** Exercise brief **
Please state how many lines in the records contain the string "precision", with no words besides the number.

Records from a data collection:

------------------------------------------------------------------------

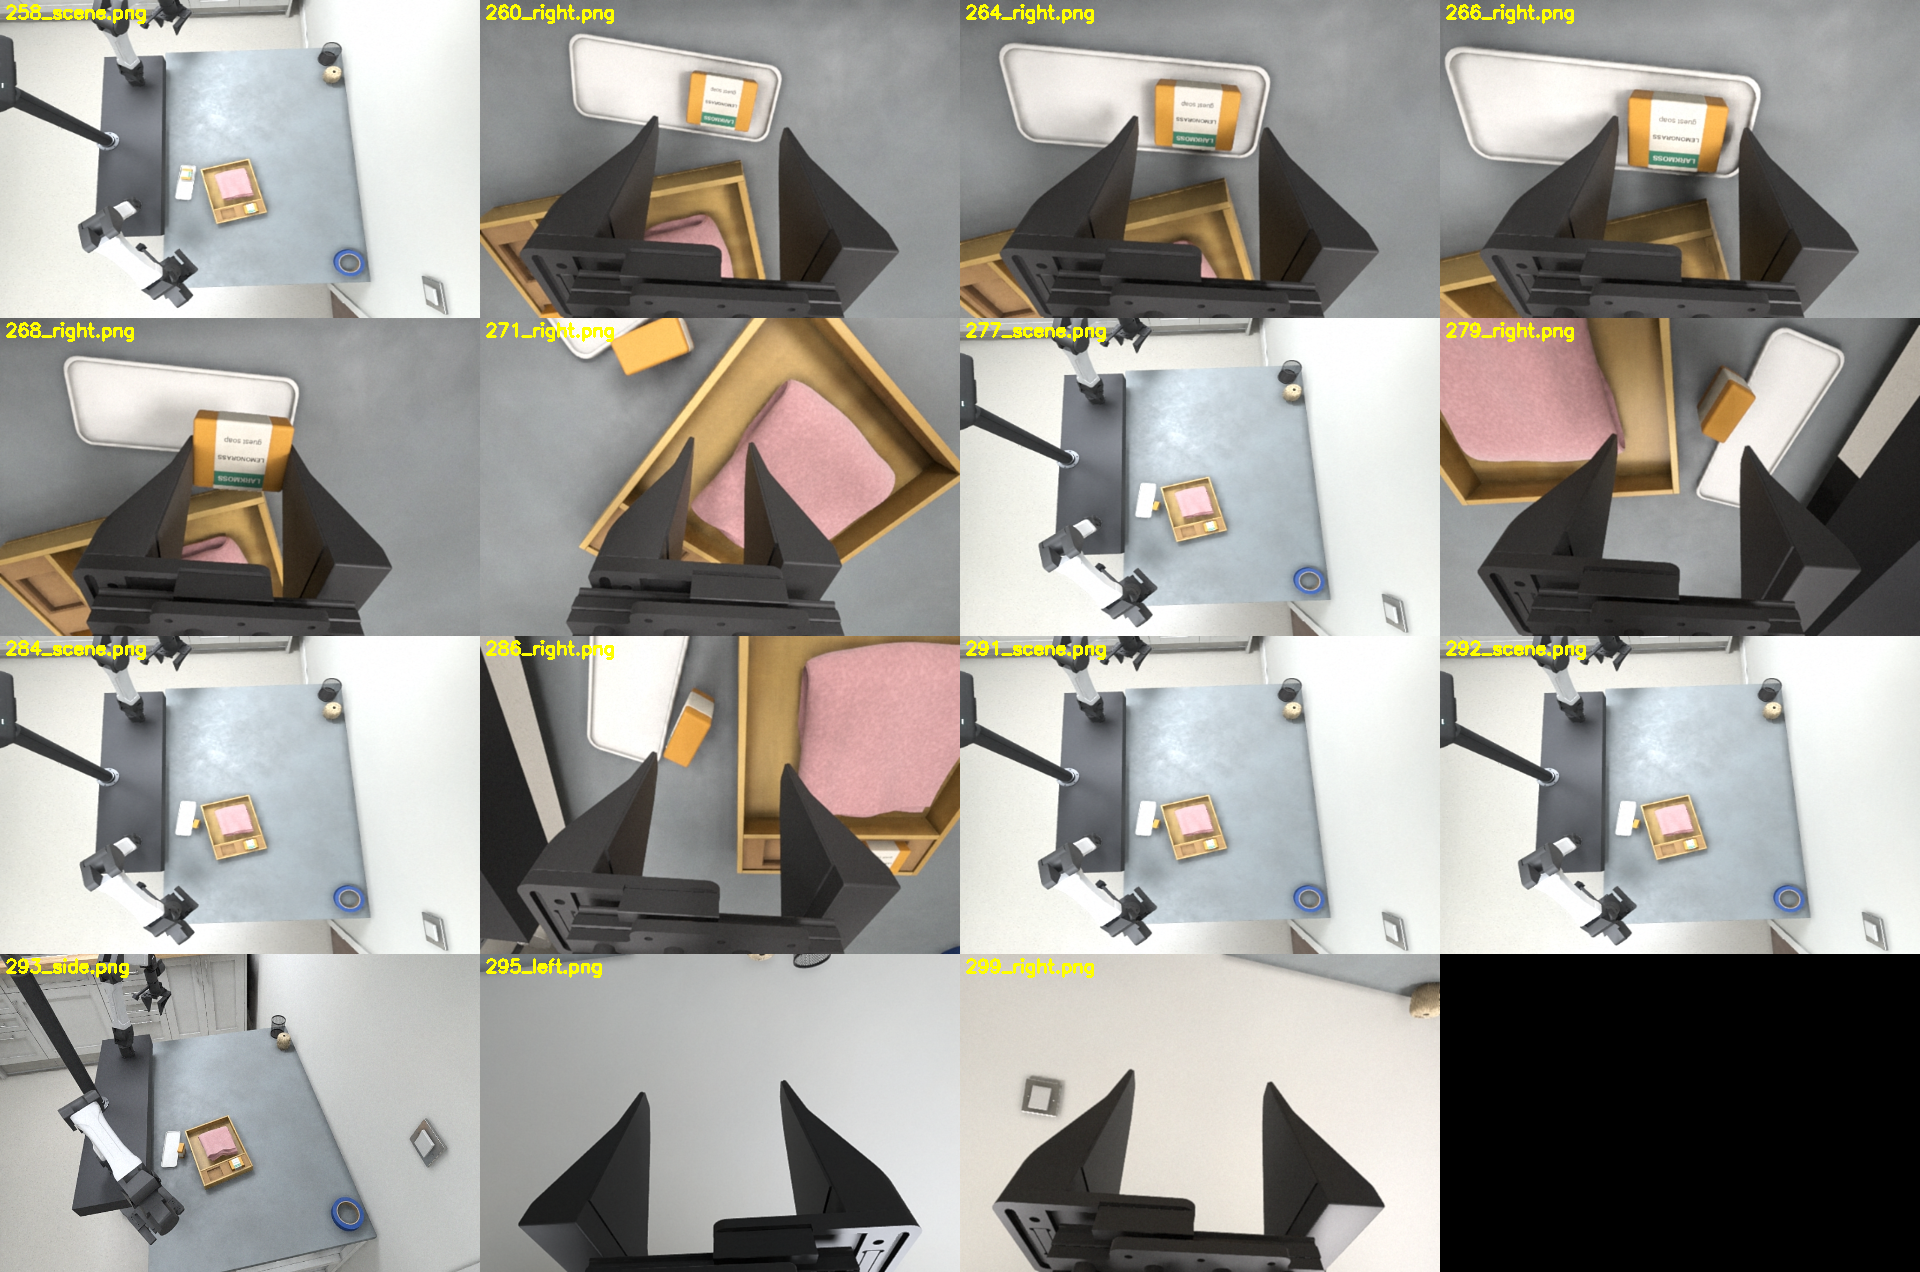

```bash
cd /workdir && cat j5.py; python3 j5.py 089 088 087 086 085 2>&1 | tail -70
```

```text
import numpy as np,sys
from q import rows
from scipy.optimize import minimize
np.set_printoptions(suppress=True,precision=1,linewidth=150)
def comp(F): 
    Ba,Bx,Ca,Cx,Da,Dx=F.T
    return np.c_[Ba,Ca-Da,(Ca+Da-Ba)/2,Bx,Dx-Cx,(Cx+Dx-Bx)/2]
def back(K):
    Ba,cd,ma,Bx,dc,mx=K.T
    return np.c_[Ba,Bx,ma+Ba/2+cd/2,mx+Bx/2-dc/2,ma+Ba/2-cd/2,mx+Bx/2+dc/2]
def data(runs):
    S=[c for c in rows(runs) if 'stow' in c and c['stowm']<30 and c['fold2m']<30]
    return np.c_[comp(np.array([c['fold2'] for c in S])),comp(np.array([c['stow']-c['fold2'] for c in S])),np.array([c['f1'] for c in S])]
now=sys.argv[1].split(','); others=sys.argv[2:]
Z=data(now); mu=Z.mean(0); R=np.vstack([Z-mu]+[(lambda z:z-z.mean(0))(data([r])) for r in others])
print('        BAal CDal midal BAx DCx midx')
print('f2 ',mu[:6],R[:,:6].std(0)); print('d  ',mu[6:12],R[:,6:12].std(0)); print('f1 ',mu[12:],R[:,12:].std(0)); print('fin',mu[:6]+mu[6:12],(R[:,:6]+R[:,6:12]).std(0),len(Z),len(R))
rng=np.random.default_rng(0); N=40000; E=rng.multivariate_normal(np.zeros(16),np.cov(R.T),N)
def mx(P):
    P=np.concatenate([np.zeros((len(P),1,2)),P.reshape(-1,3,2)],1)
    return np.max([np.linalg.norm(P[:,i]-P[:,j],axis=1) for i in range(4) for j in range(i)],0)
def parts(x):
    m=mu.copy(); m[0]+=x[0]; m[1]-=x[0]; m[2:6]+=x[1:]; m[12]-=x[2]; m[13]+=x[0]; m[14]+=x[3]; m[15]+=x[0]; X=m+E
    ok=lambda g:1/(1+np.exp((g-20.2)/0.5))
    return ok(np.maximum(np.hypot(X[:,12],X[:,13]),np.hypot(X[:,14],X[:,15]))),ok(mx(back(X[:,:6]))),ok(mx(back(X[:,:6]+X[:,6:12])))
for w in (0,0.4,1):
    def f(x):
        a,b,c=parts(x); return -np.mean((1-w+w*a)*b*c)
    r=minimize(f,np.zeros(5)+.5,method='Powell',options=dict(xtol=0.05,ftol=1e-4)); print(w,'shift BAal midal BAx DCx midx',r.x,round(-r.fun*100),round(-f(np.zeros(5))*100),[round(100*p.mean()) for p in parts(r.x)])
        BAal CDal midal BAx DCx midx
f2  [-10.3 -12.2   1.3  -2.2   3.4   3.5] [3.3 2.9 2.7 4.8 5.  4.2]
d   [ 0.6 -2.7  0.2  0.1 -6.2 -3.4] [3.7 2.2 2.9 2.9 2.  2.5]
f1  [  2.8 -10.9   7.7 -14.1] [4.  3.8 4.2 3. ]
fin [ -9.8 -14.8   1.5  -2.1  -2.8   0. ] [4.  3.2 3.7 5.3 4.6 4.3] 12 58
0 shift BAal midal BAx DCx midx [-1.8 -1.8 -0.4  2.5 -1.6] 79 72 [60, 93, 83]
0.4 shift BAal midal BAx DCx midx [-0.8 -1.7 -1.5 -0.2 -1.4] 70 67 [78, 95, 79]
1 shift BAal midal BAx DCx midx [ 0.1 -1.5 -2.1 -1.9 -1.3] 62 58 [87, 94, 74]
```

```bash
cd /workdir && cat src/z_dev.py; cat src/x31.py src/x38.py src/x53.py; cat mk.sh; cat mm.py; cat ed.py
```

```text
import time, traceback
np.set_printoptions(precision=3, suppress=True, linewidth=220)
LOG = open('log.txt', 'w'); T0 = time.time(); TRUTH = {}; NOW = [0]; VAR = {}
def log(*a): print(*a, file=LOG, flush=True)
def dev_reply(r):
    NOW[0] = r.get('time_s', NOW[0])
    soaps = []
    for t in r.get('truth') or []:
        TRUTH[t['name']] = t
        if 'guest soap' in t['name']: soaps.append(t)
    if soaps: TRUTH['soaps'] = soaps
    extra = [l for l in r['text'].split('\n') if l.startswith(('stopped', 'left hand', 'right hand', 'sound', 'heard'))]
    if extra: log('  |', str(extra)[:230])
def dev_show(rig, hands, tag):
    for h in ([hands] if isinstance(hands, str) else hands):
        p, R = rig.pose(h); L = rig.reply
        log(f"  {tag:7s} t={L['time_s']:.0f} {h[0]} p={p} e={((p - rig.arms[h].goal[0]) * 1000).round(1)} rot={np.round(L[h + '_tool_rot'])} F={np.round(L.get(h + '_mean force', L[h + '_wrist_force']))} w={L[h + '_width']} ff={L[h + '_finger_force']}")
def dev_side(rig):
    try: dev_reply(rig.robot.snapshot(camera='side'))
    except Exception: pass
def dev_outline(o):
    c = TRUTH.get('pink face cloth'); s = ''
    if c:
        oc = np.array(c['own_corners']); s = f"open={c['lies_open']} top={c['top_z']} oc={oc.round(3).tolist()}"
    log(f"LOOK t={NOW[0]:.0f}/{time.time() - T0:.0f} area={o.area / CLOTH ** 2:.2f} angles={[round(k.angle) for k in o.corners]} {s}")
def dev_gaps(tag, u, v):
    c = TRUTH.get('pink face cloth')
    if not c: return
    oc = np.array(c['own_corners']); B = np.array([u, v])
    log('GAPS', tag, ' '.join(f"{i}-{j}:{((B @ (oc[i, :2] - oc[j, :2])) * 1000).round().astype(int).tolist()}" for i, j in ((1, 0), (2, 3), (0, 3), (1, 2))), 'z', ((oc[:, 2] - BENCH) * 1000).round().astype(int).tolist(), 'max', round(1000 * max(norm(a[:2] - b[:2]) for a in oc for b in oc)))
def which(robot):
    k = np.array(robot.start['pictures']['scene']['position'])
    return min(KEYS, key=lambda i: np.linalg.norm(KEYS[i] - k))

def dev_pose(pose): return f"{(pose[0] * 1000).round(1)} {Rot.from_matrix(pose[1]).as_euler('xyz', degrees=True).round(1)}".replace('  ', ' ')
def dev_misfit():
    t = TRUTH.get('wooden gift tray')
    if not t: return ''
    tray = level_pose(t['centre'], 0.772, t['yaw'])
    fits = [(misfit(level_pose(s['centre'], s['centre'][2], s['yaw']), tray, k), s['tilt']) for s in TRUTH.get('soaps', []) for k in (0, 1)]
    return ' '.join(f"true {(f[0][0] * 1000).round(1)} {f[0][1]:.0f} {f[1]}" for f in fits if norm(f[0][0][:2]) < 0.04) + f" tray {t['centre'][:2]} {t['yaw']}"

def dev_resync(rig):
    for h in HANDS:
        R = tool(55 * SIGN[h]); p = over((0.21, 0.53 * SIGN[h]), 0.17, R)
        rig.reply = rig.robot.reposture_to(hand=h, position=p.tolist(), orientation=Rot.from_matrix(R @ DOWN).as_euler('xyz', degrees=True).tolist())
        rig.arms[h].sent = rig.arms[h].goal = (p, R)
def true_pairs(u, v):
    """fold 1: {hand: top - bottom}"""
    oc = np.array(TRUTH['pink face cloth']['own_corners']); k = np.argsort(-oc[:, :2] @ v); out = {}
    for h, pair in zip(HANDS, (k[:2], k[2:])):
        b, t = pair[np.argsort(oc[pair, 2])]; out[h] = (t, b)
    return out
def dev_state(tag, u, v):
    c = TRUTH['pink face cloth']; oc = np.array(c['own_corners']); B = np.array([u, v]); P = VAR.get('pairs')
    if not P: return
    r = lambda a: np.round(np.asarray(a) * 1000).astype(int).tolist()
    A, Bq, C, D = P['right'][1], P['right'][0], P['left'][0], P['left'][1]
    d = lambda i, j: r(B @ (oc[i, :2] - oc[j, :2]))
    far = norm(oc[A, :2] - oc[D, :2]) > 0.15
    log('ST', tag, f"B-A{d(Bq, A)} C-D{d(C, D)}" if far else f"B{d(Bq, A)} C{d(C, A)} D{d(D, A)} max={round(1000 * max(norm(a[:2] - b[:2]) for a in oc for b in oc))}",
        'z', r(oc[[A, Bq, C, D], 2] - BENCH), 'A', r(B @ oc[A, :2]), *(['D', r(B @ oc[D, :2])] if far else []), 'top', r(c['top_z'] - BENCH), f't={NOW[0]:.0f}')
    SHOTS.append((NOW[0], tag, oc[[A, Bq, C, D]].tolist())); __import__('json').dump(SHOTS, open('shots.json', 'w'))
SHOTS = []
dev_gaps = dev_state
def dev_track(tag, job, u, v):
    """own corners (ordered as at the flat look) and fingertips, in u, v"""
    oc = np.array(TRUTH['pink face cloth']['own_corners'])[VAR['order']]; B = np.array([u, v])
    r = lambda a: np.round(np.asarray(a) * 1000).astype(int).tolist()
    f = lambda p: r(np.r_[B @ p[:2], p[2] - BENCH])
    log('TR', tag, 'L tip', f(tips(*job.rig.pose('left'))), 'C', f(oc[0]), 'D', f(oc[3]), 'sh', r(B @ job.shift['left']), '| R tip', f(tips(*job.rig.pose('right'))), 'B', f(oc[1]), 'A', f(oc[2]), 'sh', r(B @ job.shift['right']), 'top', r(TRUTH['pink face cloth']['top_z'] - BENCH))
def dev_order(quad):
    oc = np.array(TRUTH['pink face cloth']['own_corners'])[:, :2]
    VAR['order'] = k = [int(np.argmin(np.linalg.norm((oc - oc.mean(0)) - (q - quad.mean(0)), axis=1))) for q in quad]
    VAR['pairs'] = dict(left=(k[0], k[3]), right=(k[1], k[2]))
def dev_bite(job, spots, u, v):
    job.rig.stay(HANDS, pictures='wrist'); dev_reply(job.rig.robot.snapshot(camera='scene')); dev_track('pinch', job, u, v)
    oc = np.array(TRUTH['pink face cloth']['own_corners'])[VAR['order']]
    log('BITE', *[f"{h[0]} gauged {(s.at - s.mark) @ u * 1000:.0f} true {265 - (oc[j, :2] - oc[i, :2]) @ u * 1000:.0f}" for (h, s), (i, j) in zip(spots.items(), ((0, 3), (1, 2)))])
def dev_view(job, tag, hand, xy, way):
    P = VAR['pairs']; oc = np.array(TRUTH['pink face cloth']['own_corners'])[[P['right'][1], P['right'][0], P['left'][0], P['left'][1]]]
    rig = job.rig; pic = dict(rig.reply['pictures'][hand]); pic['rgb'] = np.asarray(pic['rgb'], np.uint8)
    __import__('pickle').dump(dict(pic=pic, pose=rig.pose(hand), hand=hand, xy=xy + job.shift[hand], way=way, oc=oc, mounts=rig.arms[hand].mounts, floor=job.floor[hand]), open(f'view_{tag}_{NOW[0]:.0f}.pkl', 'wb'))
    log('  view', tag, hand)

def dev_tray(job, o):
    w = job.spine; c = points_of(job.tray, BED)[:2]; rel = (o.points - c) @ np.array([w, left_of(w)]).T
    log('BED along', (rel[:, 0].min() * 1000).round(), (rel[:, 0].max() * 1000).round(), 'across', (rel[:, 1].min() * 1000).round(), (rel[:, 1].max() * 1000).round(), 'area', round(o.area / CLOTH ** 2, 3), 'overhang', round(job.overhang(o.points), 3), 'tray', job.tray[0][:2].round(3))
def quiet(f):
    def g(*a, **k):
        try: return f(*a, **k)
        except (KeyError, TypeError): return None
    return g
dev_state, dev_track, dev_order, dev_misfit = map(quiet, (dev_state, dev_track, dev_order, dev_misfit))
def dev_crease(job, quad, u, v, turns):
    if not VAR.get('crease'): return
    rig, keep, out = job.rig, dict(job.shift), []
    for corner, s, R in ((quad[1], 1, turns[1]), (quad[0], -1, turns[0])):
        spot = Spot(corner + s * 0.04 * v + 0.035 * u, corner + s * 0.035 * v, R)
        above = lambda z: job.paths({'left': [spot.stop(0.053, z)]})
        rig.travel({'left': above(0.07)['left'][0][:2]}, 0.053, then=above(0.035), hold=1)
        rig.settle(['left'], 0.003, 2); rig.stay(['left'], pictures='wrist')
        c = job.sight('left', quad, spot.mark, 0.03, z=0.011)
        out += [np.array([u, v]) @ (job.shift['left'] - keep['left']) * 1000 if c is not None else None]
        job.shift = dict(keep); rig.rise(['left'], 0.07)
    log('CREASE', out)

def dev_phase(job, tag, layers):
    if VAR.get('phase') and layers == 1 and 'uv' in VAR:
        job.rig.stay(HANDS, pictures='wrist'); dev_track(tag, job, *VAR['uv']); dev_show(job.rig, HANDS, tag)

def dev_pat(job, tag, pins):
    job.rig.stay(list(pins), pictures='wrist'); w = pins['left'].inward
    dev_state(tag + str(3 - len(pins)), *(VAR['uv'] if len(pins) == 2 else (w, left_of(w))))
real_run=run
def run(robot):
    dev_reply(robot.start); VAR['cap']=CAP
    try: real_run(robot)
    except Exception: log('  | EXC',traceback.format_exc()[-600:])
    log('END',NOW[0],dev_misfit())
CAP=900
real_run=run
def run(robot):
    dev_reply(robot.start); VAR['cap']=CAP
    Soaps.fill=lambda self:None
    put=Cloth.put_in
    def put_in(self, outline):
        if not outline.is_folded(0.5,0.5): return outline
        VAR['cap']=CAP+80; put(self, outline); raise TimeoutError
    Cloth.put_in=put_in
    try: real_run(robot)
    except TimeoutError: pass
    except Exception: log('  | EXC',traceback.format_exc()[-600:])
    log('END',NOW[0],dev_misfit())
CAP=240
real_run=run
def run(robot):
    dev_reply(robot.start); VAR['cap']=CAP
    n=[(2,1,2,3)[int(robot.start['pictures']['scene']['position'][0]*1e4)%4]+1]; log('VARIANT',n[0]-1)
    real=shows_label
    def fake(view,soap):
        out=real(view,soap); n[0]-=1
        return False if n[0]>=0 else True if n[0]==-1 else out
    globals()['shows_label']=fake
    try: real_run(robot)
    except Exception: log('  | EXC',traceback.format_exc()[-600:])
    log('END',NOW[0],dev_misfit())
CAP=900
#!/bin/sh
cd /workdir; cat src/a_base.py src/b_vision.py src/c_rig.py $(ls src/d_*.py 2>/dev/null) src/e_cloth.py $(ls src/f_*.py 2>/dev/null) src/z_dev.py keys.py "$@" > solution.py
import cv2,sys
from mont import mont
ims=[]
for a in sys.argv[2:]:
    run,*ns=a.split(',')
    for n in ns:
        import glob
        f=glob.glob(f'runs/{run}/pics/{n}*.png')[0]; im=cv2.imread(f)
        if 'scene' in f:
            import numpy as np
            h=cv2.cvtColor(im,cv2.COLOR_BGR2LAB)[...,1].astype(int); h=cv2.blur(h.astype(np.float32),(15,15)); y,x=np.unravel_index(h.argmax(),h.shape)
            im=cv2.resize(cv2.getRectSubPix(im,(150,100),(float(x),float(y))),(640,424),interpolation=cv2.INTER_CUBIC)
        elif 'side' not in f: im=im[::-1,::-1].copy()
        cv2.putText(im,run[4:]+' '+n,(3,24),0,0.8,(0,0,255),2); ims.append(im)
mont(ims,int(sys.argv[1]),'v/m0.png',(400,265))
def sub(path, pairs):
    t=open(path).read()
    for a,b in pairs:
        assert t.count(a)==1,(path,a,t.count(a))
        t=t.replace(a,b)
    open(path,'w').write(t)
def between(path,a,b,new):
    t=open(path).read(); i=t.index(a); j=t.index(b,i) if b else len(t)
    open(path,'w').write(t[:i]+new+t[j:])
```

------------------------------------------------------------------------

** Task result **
2